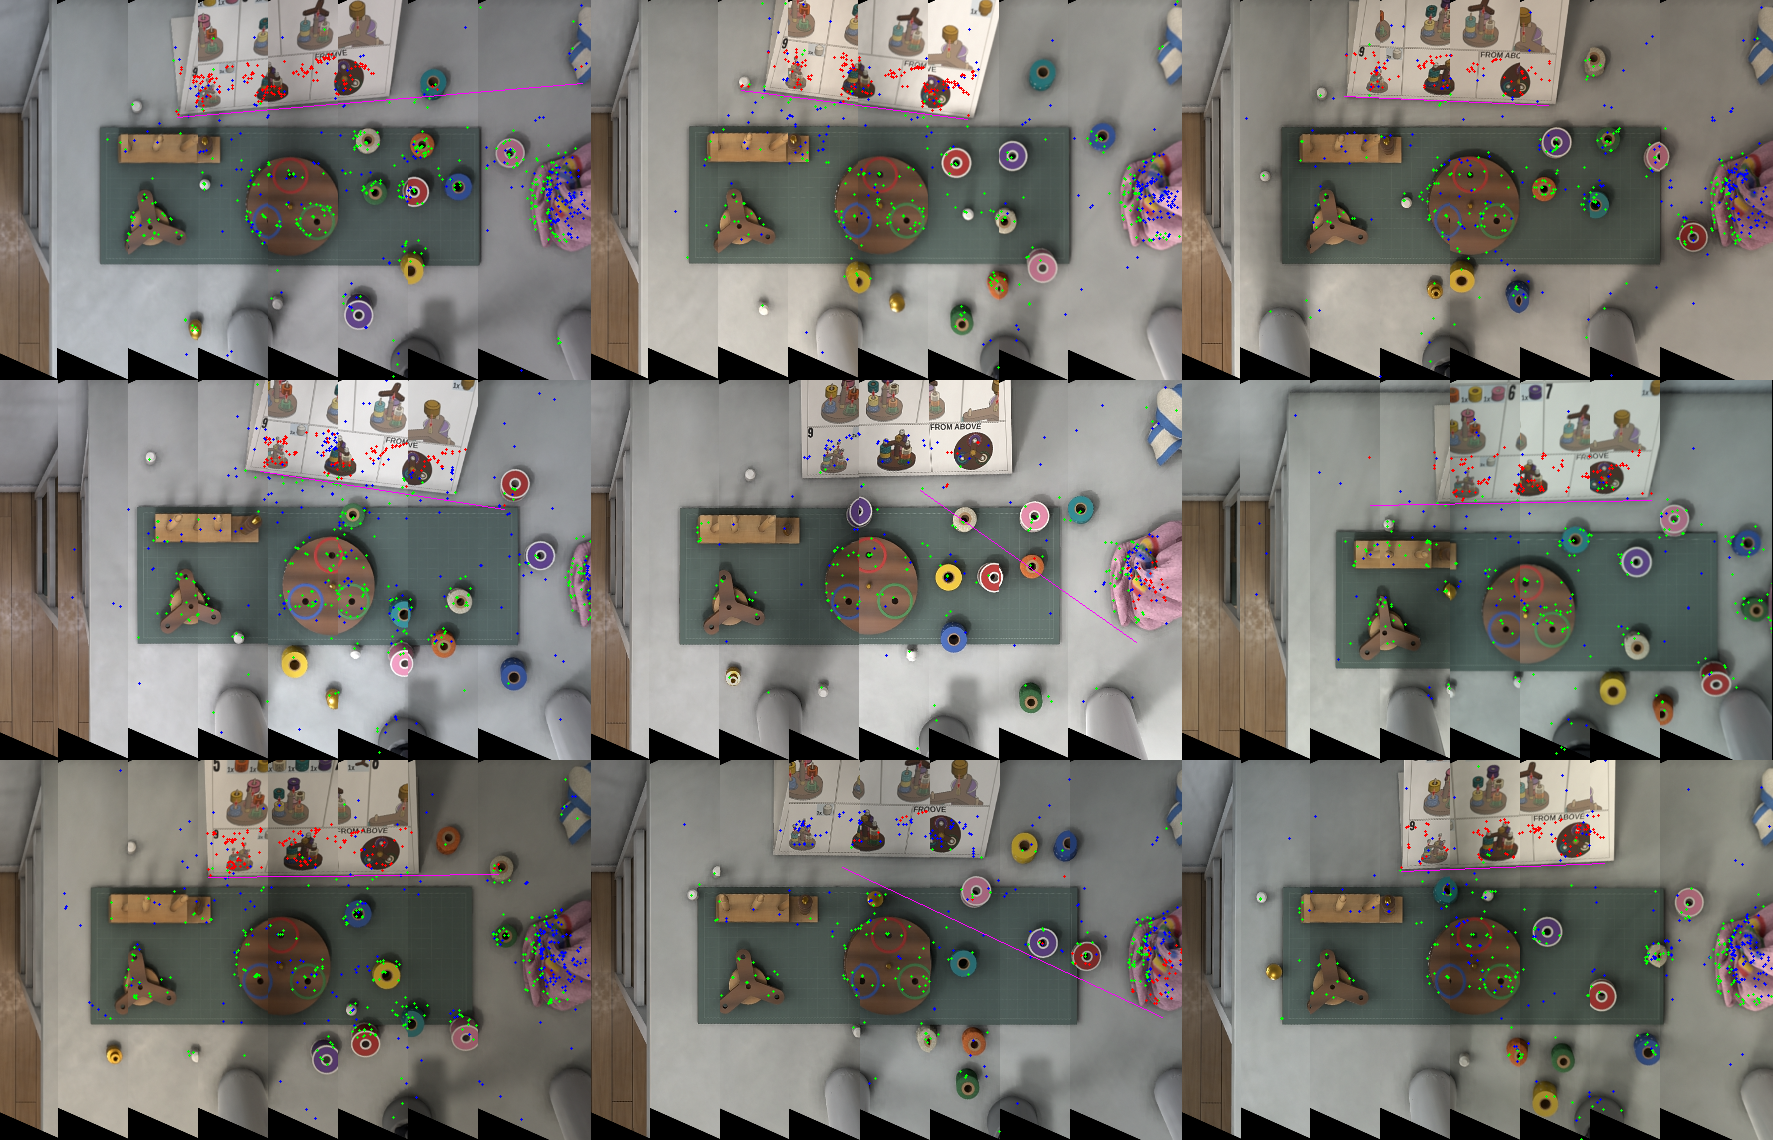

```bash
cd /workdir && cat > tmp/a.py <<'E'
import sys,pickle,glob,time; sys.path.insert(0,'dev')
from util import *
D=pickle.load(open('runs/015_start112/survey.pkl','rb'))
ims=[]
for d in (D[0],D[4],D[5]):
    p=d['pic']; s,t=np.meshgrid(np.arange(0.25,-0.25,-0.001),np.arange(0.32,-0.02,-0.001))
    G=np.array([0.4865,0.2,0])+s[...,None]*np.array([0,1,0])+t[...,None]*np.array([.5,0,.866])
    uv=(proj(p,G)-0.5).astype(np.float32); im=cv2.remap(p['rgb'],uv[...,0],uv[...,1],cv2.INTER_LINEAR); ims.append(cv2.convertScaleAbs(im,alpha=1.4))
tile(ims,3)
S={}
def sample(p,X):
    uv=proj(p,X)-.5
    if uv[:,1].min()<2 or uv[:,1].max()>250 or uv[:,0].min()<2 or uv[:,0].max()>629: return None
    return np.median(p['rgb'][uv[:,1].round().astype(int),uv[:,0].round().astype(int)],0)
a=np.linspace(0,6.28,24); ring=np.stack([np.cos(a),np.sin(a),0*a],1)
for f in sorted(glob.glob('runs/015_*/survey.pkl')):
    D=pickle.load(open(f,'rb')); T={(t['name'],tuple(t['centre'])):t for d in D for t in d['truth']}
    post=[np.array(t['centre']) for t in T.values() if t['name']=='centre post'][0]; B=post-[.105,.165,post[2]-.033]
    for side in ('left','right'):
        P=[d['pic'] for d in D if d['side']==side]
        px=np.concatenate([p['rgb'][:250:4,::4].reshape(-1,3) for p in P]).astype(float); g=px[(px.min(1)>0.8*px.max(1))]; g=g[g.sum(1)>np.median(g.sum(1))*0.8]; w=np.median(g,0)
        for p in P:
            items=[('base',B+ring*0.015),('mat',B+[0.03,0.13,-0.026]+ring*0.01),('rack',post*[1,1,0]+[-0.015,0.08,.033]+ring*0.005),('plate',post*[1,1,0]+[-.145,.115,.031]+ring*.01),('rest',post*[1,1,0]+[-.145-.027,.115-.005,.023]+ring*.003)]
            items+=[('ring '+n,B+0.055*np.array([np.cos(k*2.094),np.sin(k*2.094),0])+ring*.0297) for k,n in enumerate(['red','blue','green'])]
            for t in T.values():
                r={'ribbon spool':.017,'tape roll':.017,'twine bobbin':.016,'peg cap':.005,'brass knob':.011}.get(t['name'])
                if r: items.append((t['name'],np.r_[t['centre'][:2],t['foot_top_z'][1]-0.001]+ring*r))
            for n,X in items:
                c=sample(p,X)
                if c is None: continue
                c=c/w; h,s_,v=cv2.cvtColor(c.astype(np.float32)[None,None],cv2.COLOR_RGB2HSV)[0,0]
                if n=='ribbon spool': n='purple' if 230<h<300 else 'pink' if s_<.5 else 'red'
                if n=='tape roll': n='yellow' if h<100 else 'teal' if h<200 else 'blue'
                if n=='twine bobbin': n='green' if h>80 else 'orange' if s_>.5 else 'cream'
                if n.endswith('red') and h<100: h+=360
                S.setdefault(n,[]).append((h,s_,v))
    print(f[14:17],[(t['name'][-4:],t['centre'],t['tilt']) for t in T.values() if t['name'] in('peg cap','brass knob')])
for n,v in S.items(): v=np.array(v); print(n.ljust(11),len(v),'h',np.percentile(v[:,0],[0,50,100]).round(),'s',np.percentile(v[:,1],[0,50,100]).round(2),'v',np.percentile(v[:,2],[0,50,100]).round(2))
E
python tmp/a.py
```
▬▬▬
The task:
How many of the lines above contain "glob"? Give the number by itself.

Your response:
2